One such abusive loophole they are not only exploiting, but have apparently invented out of whole cloth, is called sentencing on acquitted conduct. Here’s how it works:
1. The jury acquits a defendant of some charges, but convicts on one or more others.
2. The judge unilaterally decides, that despite an outright jury acquittal on one or more of the acquitted charges, he or she believes the defendant to be guilty of them.
3. The judge unilaterally “enhances” the defendant’s sentence for convicted charges based on his or her belief that the defendant was actually guilty of one or more of the acquitted charges.

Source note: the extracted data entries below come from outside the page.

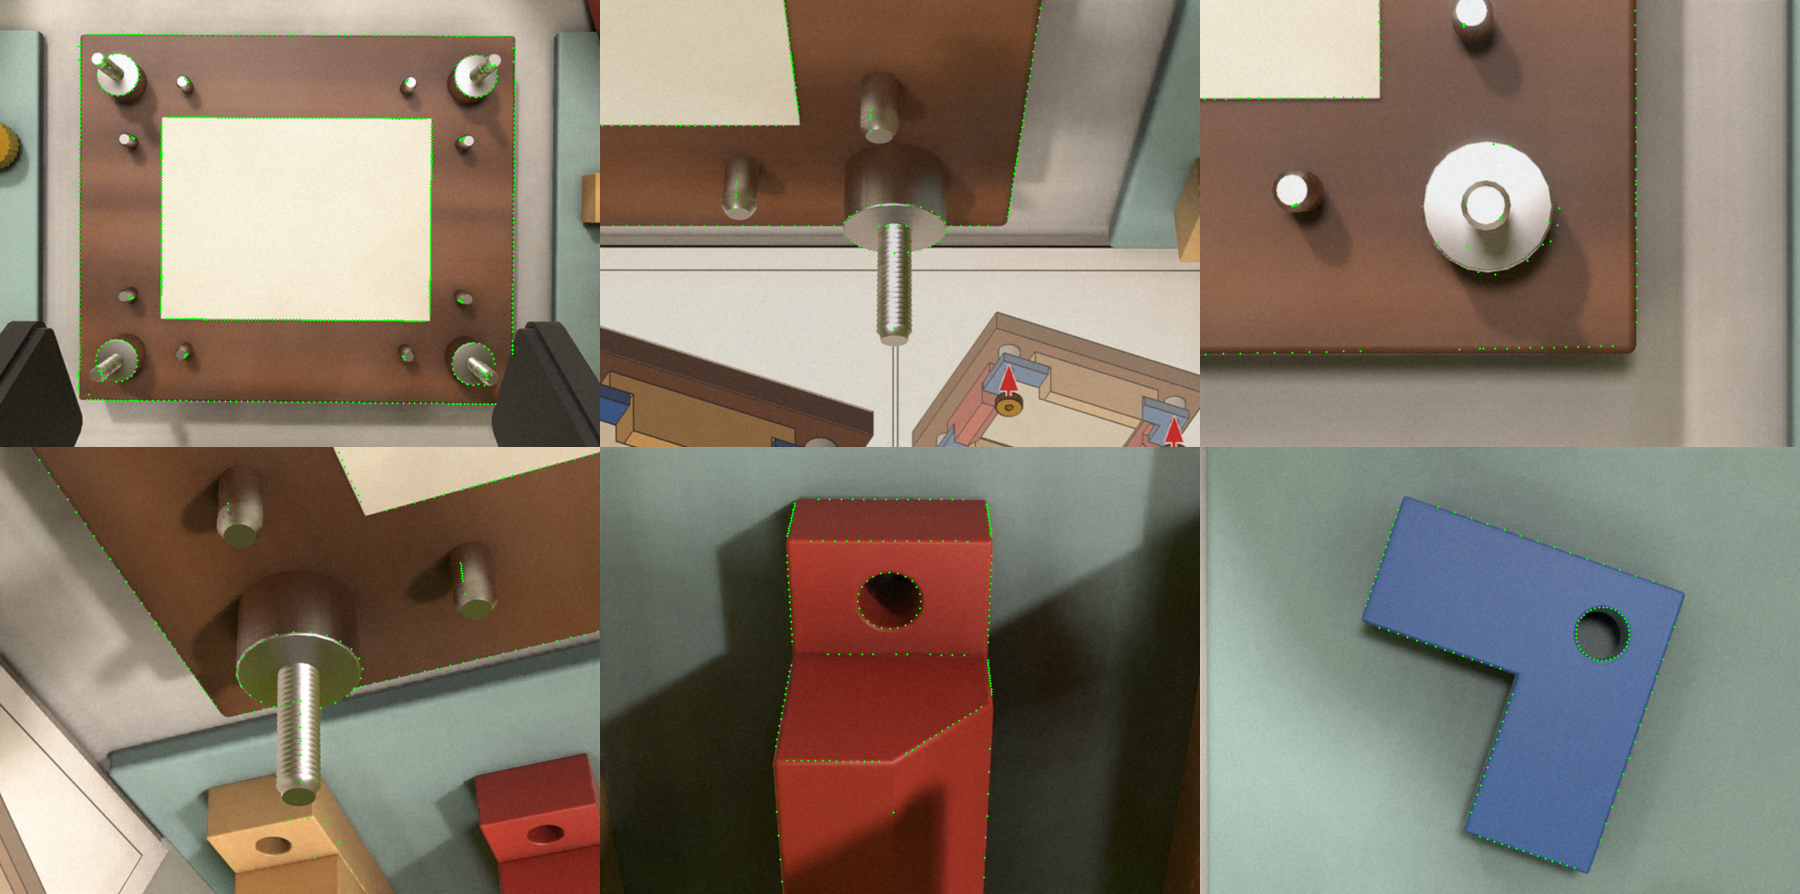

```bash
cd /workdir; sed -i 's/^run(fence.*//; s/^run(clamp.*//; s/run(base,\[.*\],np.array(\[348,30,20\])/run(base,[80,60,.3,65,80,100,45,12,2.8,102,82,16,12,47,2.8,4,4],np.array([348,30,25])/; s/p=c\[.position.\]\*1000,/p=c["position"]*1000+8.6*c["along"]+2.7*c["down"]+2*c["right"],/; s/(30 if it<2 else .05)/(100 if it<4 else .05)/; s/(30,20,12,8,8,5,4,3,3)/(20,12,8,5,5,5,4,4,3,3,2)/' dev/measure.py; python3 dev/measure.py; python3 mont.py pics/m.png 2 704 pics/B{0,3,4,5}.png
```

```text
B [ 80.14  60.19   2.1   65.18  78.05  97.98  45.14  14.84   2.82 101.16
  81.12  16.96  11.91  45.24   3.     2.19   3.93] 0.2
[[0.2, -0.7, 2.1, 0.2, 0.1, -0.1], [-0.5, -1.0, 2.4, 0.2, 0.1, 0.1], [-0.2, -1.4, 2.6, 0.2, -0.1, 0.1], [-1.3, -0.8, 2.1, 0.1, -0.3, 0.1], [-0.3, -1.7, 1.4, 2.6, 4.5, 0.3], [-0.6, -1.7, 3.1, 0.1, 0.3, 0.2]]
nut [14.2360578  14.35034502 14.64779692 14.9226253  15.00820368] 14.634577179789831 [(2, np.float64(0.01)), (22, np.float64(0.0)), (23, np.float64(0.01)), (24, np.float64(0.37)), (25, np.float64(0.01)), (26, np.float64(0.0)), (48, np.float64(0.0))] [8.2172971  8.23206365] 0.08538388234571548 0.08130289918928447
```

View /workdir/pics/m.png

This month the Supreme Court had a chance to consider reining in such corrupt and abusive judges, but it instead made a horrifying move this morning in denying certiorari in the case of Joseph Jones, Desmond Thurston, and Antwaun Ball v. United States. (We’ve previously discussed Antwuan Ball’s case in particular here and here.)
To their credit, Justices Scalia, Thomas, and Ginsburg were in dissent. This is especially excruciating, however, given that a single additional Supreme Court justice on their side would have allowed this case to be heard. One. Just one more person had to do the right thing.
Their dissent reads:
A jury convicted petitioners Joseph Jones, Desmond Thurston, and Antwuan Ball of distributing very small amounts of crack cocaine, and acquitted them of conspiring to distribute drugs. The sentencing judge, however, found that they had engaged in the charged conspiracy and, relying largely on that finding, imposed sentences that petitioners say were many times longer than those the Guidelines would otherwise have recommended.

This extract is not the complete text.